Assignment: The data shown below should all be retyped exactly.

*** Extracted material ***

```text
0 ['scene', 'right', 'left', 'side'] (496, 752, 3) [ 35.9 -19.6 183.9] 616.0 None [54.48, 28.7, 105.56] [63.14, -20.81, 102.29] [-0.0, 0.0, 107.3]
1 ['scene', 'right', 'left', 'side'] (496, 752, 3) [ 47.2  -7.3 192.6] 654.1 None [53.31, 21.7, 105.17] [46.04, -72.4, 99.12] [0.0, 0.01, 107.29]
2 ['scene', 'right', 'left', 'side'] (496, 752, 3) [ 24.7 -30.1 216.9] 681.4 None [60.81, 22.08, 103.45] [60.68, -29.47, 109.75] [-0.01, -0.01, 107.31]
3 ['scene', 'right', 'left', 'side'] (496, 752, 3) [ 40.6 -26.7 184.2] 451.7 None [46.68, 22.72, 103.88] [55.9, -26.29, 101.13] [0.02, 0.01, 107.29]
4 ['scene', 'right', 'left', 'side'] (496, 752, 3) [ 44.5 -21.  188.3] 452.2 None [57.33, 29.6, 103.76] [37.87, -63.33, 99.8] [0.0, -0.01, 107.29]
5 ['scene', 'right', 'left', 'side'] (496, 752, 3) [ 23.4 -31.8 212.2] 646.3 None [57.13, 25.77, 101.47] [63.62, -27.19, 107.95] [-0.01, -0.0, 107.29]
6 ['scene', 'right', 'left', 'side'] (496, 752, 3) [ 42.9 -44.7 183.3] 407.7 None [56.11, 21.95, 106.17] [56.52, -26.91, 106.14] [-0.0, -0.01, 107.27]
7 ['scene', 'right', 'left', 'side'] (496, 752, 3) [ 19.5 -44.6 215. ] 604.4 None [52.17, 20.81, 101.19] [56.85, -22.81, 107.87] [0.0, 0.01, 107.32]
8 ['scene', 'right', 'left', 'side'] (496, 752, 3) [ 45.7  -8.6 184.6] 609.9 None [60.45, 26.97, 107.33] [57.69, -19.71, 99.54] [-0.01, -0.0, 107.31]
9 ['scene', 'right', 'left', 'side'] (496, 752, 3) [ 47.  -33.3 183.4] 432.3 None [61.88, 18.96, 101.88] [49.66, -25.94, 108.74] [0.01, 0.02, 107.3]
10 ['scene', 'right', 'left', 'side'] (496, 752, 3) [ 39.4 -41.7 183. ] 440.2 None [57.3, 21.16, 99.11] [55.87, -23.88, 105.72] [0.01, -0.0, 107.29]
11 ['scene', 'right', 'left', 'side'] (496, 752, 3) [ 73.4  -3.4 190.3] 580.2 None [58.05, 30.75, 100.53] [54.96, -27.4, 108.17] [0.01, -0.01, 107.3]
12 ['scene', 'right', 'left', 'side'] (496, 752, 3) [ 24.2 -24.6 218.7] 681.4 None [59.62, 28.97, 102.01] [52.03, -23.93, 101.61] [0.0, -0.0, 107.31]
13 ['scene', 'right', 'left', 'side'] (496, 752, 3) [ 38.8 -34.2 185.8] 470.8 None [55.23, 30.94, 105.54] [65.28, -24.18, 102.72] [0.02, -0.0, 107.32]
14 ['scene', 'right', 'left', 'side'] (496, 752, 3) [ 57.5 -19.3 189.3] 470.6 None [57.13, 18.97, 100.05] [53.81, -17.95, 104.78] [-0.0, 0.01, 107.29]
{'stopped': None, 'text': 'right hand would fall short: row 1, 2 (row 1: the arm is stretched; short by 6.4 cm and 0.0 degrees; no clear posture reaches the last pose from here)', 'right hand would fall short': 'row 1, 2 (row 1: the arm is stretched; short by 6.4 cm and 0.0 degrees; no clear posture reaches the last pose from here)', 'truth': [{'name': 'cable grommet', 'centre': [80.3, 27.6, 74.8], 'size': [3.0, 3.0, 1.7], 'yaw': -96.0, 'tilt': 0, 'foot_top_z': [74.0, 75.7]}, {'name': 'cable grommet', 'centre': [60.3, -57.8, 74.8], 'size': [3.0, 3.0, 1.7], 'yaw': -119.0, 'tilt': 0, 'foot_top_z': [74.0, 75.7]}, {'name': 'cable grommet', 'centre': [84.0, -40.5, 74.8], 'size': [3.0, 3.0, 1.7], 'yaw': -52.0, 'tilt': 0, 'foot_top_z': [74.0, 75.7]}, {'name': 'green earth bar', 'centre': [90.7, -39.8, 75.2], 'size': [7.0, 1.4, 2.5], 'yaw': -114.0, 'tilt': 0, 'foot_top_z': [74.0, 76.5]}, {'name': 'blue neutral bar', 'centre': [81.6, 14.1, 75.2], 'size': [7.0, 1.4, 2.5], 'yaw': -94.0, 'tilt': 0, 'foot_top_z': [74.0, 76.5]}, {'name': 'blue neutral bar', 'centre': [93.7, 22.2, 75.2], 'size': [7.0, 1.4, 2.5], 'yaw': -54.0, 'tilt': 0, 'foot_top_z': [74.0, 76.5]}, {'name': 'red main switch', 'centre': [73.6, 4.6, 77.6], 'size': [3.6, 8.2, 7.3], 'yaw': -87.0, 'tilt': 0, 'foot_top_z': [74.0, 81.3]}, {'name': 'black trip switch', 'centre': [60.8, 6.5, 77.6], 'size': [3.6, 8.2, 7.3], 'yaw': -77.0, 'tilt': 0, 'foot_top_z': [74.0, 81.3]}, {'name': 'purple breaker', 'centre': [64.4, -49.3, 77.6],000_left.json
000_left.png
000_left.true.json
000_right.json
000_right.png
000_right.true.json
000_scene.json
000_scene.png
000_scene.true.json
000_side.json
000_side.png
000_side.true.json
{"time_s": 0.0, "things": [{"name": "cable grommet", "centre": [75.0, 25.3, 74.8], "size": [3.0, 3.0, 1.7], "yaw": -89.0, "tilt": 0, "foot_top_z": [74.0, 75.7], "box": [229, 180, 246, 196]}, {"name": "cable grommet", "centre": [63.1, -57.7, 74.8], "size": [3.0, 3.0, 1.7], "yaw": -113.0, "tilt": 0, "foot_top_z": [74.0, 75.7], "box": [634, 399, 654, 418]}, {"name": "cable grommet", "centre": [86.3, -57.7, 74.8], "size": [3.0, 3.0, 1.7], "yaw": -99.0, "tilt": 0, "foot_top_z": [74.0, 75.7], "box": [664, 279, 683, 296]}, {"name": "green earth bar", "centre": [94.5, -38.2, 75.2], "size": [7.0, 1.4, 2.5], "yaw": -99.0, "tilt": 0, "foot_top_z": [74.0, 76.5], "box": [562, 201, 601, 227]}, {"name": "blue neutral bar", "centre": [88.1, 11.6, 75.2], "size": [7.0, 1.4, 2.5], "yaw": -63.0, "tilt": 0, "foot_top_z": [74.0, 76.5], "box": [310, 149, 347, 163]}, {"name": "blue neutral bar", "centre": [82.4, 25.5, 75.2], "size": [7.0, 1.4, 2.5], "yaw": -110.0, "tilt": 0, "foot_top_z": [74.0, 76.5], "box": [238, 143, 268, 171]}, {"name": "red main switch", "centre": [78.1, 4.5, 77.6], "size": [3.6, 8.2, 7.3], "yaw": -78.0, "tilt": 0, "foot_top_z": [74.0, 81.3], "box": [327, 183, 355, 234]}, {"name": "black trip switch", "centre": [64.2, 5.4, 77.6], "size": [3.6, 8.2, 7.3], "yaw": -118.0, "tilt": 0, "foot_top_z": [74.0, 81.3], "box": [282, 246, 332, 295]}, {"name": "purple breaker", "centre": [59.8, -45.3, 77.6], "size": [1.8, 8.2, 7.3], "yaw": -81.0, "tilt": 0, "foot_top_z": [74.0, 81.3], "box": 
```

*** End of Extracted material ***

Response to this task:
```text
0 ['scene', 'right', 'left', 'side'] (496, 752, 3) [ 35.9 -19.6 183.9] 616.0 None [54.48, 28.7, 105.56] [63.14, -20.81, 102.29] [-0.0, 0.0, 107.3]
1 ['scene', 'right', 'left', 'side'] (496, 752, 3) [ 47.2  -7.3 192.6] 654.1 None [53.31, 21.7, 105.17] [46.04, -72.4, 99.12] [0.0, 0.01, 107.29]
2 ['scene', 'right', 'left', 'side'] (496, 752, 3) [ 24.7 -30.1 216.9] 681.4 None [60.81, 22.08, 103.45] [60.68, -29.47, 109.75] [-0.01, -0.01, 107.31]
3 ['scene', 'right', 'left', 'side'] (496, 752, 3) [ 40.6 -26.7 184.2] 451.7 None [46.68, 22.72, 103.88] [55.9, -26.29, 101.13] [0.02, 0.01, 107.29]
4 ['scene', 'right', 'left', 'side'] (496, 752, 3) [ 44.5 -21.  188.3] 452.2 None [57.33, 29.6, 103.76] [37.87, -63.33, 99.8] [0.0, -0.01, 107.29]
5 ['scene', 'right', 'left', 'side'] (496, 752, 3) [ 23.4 -31.8 212.2] 646.3 None [57.13, 25.77, 101.47] [63.62, -27.19, 107.95] [-0.01, -0.0, 107.29]
6 ['scene', 'right', 'left', 'side'] (496, 752, 3) [ 42.9 -44.7 183.3] 407.7 None [56.11, 21.95, 106.17] [56.52, -26.91, 106.14] [-0.0, -0.01, 107.27]
7 ['scene', 'right', 'left', 'side'] (496, 752, 3) [ 19.5 -44.6 215. ] 604.4 None [52.17, 20.81, 101.19] [56.85, -22.81, 107.87] [0.0, 0.01, 107.32]
8 ['scene', 'right', 'left', 'side'] (496, 752, 3) [ 45.7  -8.6 184.6] 609.9 None [60.45, 26.97, 107.33] [57.69, -19.71, 99.54] [-0.01, -0.0, 107.31]
9 ['scene', 'right', 'left', 'side'] (496, 752, 3) [ 47.  -33.3 183.4] 432.3 None [61.88, 18.96, 101.88] [49.66, -25.94, 108.74] [0.01, 0.02, 107.3]
10 ['scene', 'right', 'left', 'side'] (496, 752, 3) [ 39.4 -41.7 183. ] 440.2 None [57.3, 21.16, 99.11] [55.87, -23.88, 105.72] [0.01, -0.0, 107.29]
11 ['scene', 'right', 'left', 'side'] (496, 752, 3) [ 73.4  -3.4 190.3] 580.2 None [58.05, 30.75, 100.53] [54.96, -27.4, 108.17] [0.01, -0.01, 107.3]
12 ['scene', 'right', 'left', 'side'] (496, 752, 3) [ 24.2 -24.6 218.7] 681.4 None [59.62, 28.97, 102.01] [52.03, -23.93, 101.61] [0.0, -0.0, 107.31]
13 ['scene', 'right', 'left', 'side'] (496, 752, 3) [ 38.8 -34.2 185.8] 470.8 None [55.23, 30.94, 105.54] [65.28, -24.18, 102.72] [0.02, -0.0, 107.32]
14 ['scene', 'right', 'left', 'side'] (496, 752, 3) [ 57.5 -19.3 189.3] 470.6 None [57.13, 18.97, 100.05] [53.81, -17.95, 104.78] [-0.0, 0.01, 107.29]
{'stopped': None, 'text': 'right hand would fall short: row 1, 2 (row 1: the arm is stretched; short by 6.4 cm and 0.0 degrees; no clear posture reaches the last pose from here)', 'right hand would fall short': 'row 1, 2 (row 1: the arm is stretched; short by 6.4 cm and 0.0 degrees; no clear posture reaches the last pose from here)', 'truth': [{'name': 'cable grommet', 'centre': [80.3, 27.6, 74.8], 'size': [3.0, 3.0, 1.7], 'yaw': -96.0, 'tilt': 0, 'foot_top_z': [74.0, 75.7]}, {'name': 'cable grommet', 'centre': [60.3, -57.8, 74.8], 'size': [3.0, 3.0, 1.7], 'yaw': -119.0, 'tilt': 0, 'foot_top_z': [74.0, 75.7]}, {'name': 'cable grommet', 'centre': [84.0, -40.5, 74.8], 'size': [3.0, 3.0, 1.7], 'yaw': -52.0, 'tilt': 0, 'foot_top_z': [74.0, 75.7]}, {'name': 'green earth bar', 'centre': [90.7, -39.8, 75.2], 'size': [7.0, 1.4, 2.5], 'yaw': -114.0, 'tilt': 0, 'foot_top_z': [74.0, 76.5]}, {'name': 'blue neutral bar', 'centre': [81.6, 14.1, 75.2], 'size': [7.0, 1.4, 2.5], 'yaw': -94.0, 'tilt': 0, 'foot_top_z': [74.0, 76.5]}, {'name': 'blue neutral bar', 'centre': [93.7, 22.2, 75.2], 'size': [7.0, 1.4, 2.5], 'yaw': -54.0, 'tilt': 0, 'foot_top_z': [74.0, 76.5]}, {'name': 'red main switch', 'centre': [73.6, 4.6, 77.6], 'size': [3.6, 8.2, 7.3], 'yaw': -87.0, 'tilt': 0, 'foot_top_z': [74.0, 81.3]}, {'name': 'black trip switch', 'centre': [60.8, 6.5, 77.6], 'size': [3.6, 8.2, 7.3], 'yaw': -77.0, 'tilt': 0, 'foot_top_z': [74.0, 81.3]}, {'name': 'purple breaker', 'centre': [64.4, -49.3, 77.6],000_left.json
000_left.png
000_left.true.json
000_right.json
000_right.png
000_right.true.json
000_scene.json
000_scene.png
000_scene.true.json
000_side.json
000_side.png
000_side.true.json
{"time_s": 0.0, "things": [{"name": "cable grommet", "centre": [75.0, 25.3, 74.8], "size": [3.0, 3.0, 1.7], "yaw": -89.0, "tilt": 0, "foot_top_z": [74.0, 75.7], "box": [229, 180, 246, 196]}, {"name": "cable grommet", "centre": [63.1, -57.7, 74.8], "size": [3.0, 3.0, 1.7], "yaw": -113.0, "tilt": 0, "foot_top_z": [74.0, 75.7], "box": [634, 399, 654, 418]}, {"name": "cable grommet", "centre": [86.3, -57.7, 74.8], "size": [3.0, 3.0, 1.7], "yaw": -99.0, "tilt": 0, "foot_top_z": [74.0, 75.7], "box": [664, 279, 683, 296]}, {"name": "green earth bar", "centre": [94.5, -38.2, 75.2], "size": [7.0, 1.4, 2.5], "yaw": -99.0, "tilt": 0, "foot_top_z": [74.0, 76.5], "box": [562, 201, 601, 227]}, {"name": "blue neutral bar", "centre": [88.1, 11.6, 75.2], "size": [7.0, 1.4, 2.5], "yaw": -63.0, "tilt": 0, "foot_top_z": [74.0, 76.5], "box": [310, 149, 347, 163]}, {"name": "blue neutral bar", "centre": [82.4, 25.5, 75.2], "size": [7.0, 1.4, 2.5], "yaw": -110.0, "tilt": 0, "foot_top_z": [74.0, 76.5], "box": [238, 143, 268, 171]}, {"name": "red main switch", "centre": [78.1, 4.5, 77.6], "size": [3.6, 8.2, 7.3], "yaw": -78.0, "tilt": 0, "foot_top_z": [74.0, 81.3], "box": [327, 183, 355, 234]}, {"name": "black trip switch", "centre": [64.2, 5.4, 77.6], "size": [3.6, 8.2, 7.3], "yaw": -118.0, "tilt": 0, "foot_top_z": [74.0, 81.3], "box": [282, 246, 332, 295]}, {"name": "purple breaker", "centre": [59.8, -45.3, 77.6], "size": [1.8, 8.2, 7.3], "yaw": -81.0, "tilt": 0, "foot_top_z": [74.0, 81.3], "box": 
```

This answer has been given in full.